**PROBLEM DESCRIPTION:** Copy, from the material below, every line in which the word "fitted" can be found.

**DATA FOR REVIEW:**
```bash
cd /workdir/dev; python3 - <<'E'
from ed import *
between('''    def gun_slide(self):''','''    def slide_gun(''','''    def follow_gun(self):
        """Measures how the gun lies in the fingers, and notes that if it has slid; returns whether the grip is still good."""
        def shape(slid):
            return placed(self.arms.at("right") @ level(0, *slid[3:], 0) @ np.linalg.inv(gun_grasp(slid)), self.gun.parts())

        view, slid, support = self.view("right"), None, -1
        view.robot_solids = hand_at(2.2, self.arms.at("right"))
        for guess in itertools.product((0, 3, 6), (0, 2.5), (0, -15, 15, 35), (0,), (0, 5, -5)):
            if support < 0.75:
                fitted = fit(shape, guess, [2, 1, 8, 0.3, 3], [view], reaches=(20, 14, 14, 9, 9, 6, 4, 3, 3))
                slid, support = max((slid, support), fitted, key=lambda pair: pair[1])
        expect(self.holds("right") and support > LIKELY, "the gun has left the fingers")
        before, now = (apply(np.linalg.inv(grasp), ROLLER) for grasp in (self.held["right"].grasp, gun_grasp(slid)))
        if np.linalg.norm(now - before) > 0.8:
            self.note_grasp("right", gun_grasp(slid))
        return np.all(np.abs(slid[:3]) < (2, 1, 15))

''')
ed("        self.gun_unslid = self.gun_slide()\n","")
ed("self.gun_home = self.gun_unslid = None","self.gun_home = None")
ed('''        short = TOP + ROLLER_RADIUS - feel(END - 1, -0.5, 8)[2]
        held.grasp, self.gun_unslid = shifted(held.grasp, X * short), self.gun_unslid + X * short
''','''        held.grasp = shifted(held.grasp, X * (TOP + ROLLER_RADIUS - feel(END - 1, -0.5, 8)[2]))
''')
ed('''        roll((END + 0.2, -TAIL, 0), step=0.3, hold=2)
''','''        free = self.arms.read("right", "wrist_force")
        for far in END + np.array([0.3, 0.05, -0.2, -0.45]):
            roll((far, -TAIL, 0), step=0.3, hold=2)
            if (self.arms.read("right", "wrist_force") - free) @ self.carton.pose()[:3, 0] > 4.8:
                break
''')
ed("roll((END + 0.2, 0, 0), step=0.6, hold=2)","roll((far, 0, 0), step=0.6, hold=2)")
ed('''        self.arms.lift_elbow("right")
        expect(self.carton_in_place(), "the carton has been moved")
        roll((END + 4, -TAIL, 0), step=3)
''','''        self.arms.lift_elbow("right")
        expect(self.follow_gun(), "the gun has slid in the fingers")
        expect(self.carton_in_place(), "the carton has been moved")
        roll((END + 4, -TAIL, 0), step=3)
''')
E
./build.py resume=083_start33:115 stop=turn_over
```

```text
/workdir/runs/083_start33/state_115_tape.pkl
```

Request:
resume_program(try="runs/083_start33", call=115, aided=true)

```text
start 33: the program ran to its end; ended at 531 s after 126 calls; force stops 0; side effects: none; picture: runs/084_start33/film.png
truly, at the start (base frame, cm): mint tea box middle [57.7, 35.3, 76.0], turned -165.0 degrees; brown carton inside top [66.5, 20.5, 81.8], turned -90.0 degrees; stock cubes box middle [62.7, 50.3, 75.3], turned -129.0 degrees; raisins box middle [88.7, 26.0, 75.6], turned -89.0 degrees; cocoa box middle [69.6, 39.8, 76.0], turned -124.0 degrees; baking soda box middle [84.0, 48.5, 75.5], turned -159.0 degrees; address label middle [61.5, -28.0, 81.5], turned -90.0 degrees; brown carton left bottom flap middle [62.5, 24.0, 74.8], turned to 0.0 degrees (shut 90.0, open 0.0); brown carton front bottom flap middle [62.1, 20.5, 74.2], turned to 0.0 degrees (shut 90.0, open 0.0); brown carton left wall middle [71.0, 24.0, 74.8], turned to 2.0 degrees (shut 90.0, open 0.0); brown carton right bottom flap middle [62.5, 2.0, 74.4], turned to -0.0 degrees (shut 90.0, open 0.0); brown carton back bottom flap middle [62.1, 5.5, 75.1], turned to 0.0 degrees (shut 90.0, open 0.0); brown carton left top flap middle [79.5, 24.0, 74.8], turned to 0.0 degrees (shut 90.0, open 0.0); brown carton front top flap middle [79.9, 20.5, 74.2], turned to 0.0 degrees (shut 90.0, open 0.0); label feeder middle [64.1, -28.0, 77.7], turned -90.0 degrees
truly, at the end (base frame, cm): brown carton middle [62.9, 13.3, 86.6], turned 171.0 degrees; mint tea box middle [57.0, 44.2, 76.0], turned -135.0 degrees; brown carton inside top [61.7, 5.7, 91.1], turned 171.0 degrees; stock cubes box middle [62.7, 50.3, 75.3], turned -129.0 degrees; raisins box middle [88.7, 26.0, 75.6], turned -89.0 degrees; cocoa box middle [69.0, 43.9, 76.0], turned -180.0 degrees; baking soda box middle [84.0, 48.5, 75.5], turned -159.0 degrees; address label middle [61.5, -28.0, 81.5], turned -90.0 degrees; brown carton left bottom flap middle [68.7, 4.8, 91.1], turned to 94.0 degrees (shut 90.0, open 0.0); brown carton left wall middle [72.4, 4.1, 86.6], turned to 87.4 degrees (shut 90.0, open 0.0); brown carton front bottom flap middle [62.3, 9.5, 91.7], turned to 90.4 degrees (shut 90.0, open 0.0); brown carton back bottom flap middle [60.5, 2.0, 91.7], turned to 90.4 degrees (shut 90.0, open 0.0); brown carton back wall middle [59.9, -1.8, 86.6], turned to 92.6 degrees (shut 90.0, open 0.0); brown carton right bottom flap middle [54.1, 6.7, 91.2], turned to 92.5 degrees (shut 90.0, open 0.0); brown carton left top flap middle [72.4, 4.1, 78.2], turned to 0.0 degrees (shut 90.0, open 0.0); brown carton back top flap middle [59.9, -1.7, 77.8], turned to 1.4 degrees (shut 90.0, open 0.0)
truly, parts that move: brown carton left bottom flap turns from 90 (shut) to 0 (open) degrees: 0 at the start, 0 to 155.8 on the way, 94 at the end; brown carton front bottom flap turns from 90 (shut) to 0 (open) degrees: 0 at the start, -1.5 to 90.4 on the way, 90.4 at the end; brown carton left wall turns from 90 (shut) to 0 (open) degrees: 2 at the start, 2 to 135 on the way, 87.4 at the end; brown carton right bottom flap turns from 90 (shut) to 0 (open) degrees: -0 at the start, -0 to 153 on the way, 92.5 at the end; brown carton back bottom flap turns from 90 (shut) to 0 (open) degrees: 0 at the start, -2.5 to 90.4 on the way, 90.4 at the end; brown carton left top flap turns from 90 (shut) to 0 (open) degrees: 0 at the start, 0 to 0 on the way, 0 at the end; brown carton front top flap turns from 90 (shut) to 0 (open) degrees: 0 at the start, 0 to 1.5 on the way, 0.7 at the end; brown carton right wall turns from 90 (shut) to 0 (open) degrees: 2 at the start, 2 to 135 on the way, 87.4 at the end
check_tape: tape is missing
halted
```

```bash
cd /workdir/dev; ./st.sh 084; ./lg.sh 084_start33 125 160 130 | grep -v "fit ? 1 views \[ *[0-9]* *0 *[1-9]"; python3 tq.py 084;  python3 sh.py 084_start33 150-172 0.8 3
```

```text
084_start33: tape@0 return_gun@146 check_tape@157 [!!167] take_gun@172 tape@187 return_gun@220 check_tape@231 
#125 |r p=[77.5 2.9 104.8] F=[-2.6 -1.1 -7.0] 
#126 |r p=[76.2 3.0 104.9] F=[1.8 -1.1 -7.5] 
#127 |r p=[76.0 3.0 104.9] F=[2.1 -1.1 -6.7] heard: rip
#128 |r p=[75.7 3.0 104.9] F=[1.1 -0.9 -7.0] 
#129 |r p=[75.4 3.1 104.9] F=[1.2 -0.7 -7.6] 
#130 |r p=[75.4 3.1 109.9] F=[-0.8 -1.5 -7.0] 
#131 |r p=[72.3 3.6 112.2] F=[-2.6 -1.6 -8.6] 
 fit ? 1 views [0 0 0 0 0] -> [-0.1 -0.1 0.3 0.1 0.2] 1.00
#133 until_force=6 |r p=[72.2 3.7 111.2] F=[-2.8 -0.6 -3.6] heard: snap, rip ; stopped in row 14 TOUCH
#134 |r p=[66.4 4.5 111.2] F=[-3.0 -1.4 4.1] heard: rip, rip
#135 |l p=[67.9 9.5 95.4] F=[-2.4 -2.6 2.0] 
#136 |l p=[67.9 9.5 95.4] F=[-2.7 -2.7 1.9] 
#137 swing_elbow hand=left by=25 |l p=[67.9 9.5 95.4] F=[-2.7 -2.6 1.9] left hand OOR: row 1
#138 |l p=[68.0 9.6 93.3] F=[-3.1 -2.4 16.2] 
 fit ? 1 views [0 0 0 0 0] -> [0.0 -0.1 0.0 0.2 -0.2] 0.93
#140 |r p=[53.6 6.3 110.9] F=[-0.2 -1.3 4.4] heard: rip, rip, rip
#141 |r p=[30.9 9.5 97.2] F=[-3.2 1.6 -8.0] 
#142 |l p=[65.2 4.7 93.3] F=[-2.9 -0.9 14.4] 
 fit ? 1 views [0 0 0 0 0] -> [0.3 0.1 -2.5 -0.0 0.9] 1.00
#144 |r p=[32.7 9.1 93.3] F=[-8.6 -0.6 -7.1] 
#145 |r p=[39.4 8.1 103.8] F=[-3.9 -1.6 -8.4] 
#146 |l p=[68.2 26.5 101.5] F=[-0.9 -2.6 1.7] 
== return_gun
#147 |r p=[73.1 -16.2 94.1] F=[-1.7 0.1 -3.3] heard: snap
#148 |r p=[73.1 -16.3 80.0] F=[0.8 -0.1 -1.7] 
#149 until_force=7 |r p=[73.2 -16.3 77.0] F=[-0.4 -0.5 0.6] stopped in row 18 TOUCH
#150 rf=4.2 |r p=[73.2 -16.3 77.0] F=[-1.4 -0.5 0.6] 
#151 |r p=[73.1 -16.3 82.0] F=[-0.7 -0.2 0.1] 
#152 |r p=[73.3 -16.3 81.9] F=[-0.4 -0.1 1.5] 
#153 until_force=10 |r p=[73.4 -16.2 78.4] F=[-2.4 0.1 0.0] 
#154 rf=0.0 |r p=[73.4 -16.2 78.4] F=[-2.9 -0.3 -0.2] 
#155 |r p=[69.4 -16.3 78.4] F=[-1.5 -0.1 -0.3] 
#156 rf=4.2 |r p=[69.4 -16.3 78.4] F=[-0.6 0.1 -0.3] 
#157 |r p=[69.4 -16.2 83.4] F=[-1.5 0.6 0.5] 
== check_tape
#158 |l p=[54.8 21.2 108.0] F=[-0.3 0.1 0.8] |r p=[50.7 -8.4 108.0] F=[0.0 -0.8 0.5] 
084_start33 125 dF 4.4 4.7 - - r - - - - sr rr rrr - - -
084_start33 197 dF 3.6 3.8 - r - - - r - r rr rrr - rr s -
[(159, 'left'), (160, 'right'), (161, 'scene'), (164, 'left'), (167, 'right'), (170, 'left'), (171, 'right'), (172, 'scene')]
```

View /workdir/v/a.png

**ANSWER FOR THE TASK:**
                fitted = fit(shape, guess, [2, 1, 8, 0.3, 3], [view], reaches=(20, 14, 14, 9, 9, 6, 4, 3, 3))
                slid, support = max((slid, support), fitted, key=lambda pair: pair[1])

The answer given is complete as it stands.